Dinner was served. The conversation varied from a resonant, rolling French to a somewhat halting English. They talked of this Minister who had just written from Bucharest or Lima, and that Counsellor’s wife who found it so dull in Christiania or so expensive in Washington. On the whole it made little difference to them in what capital they found themselves, for they did precisely the same things in Constantinople, Berne, Stockholm and Peking. Entrenched within their diplomatic privileges and supported by a lively sense of their social consequence, they dwelt in a world in which Copernicus had never existed, for to them sun and stars circled obsequiously round this earth of ours, and they were its centre. No one knew why the English lady was there and the wife of the Swiss director said privately that she was without doubt a German spy. But she was an authority on the country. She told you that the Chinese had such perfect manners and you really should have known the Empress Dowager; she was a perfect darling. You knew very well that in Constantinople she would have assured you that the Turks were such perfect gentlemen and the Sultana Fatima was a perfect dear and spoke such wonderful French. Homeless, she was at home wherever her country had a diplomatic representative.

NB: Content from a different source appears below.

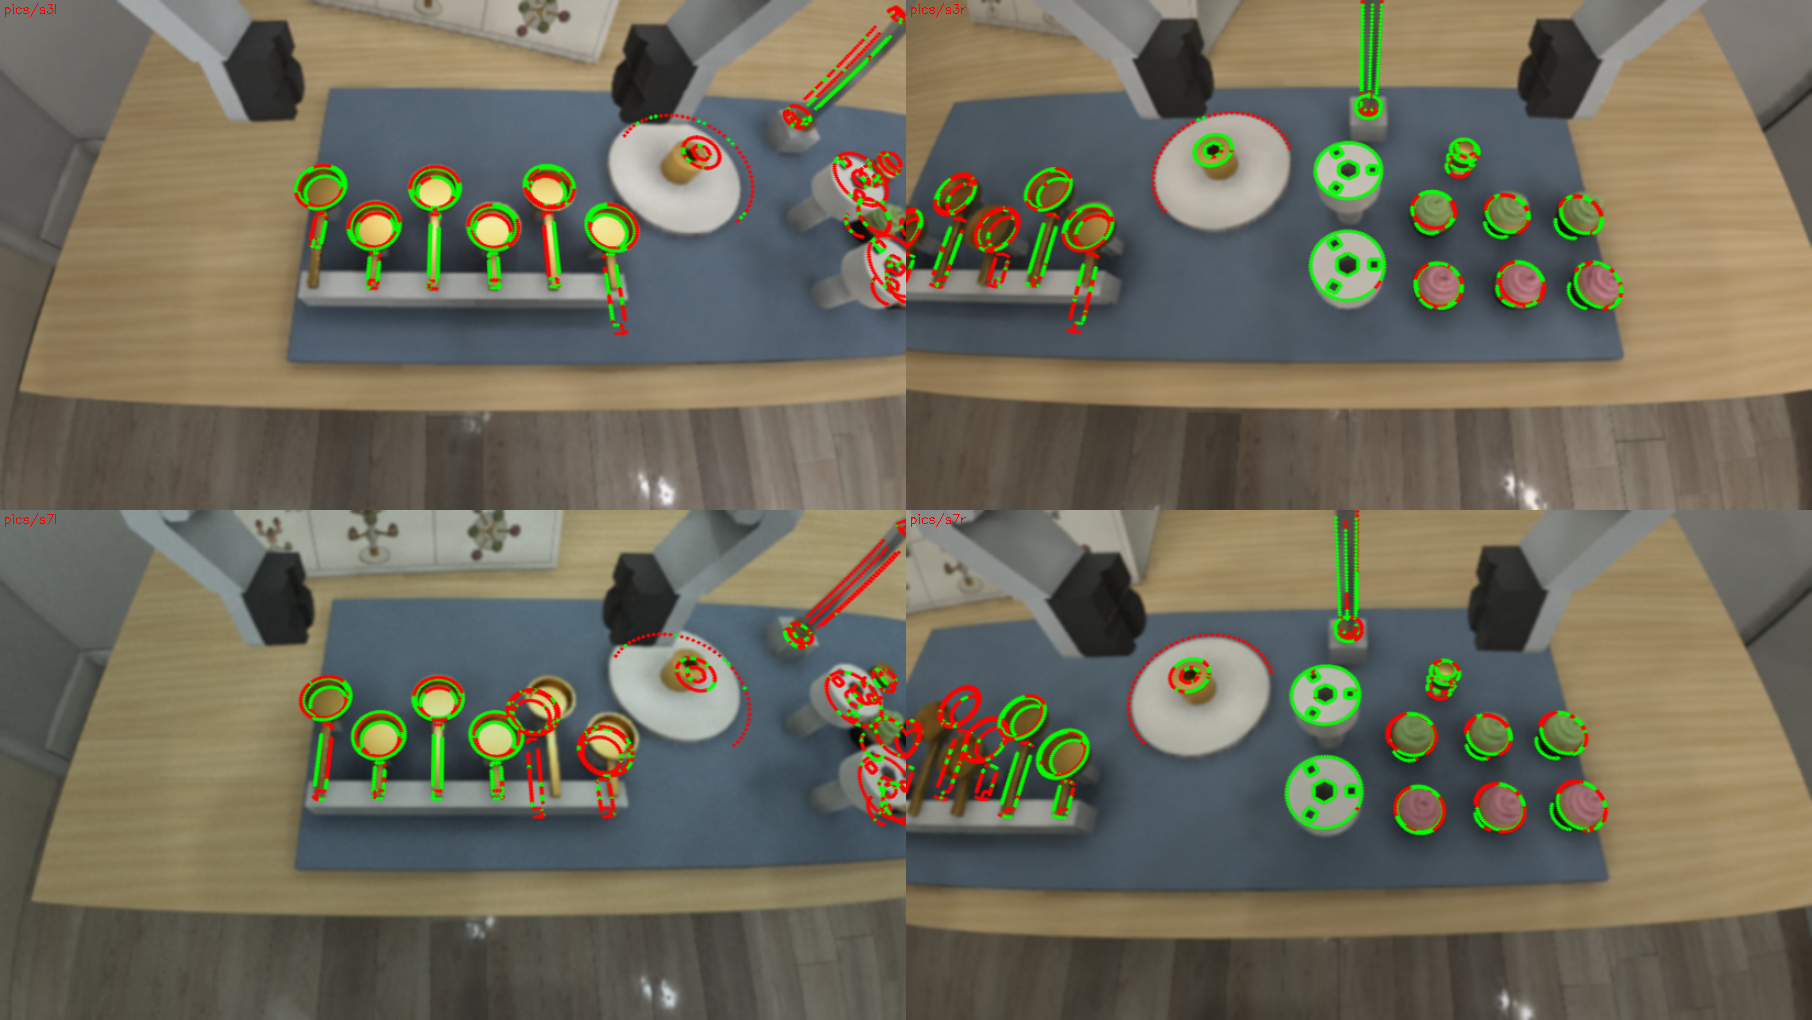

The first secretary of the British Legation thought the party rather mixed. He spoke French more like a Frenchman than any Frenchman who ever lived. He was a man of taste, and he had a natural aptitude for being right. He only knew the right people and only read the right books; he admired none but the right music and cared for none but the right pictures; he bought his clothes at the right tailor’s and his shirts from the only possible haberdasher. You listened to him with stupefaction. Presently you wished with all your heart that he would confess to a liking for something just a little vulgar: you would have felt more at your ease if only with bold idiosyncrasy he had claimed that The Soul’s Awakening was a work of art or The Rosary a masterpiece. But his taste was faultless. He was perfect and you were half afraid that he knew it, for in repose his face had the look of one who bears an intolerable burden. And then you discovered that he wrote vers libre. You breathed again.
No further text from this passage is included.